A análise de Cassano até pode ser “radical”, por não ter completamente em conta o peso dos números do avançado português, mas acabou por resumir da melhor forma as oscilações da Juventus ao longo da temporada como voltou a acontecer em Verona, com os campeões italianos a ficarem na frente do marcador com um golo de Ronaldo no início da segunda parte (49′) antes do empate dos visitados por Barak dentro do último quarto de hora (77′), que pode agora deixar o Inter a dez pontos dos bianconeri (que têm um encontro em atraso).

[Clique nas imagens para ver os golos do Verona-Juventus em vídeo]

“Estamos numa situação de emergência. Se olharmos para as ausências. Já adaptei Alex Sandro a defesa central, pelo que não podia inventar mais do que isto.
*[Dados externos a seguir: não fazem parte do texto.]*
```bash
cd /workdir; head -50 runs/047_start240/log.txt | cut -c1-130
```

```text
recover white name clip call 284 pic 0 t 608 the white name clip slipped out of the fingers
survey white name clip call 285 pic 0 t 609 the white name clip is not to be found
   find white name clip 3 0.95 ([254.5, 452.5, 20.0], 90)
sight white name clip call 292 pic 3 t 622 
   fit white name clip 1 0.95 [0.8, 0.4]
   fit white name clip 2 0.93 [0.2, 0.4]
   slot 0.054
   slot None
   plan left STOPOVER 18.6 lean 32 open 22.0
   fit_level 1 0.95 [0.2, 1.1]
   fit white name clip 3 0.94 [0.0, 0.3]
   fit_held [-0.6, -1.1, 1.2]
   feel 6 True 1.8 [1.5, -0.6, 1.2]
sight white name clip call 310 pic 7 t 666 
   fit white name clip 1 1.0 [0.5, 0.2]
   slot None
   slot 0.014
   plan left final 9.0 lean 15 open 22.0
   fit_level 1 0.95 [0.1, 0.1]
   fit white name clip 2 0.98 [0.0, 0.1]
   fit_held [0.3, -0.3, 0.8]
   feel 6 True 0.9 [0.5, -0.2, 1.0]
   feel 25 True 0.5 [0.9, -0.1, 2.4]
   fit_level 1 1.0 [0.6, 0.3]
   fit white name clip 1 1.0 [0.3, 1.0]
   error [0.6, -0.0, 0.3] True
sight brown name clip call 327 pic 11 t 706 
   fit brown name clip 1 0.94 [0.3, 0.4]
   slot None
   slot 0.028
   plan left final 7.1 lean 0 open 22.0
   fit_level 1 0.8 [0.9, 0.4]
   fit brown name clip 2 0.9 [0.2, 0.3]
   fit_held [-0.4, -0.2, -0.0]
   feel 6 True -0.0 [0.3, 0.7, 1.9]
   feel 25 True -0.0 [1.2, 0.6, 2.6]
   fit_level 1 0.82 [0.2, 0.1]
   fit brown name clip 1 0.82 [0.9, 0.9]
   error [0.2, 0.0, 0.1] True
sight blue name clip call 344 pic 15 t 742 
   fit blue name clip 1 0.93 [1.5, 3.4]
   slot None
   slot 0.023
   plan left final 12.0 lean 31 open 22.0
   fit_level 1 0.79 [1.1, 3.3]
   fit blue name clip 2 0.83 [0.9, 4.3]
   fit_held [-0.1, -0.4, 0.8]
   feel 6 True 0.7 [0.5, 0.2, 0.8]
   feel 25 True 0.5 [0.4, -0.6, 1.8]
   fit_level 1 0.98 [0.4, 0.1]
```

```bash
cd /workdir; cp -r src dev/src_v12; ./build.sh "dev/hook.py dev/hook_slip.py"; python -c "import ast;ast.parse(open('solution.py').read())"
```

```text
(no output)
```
Faltam-nos quatro defesas, defesas centrais e avançados, então digam-me o que devo fazer…”, comentou no final Andrea Pirlo, em declarações à Sky Itália. “Foi um resultado desapontante, apesar de sabermos das dificuldades que iríamos ter pela frente. Conseguimos chegar à vantagem, que era a parte mais complicado, mas não conseguimos segurar esse avanço. Existem alguns detalhes que os jogadores mais novos ainda não perceberam que podem fazer a diferença. Quando estamos na frente, temos de trazer esses jogos e esses resultados para casa”, acrescentou depois ao DAZN.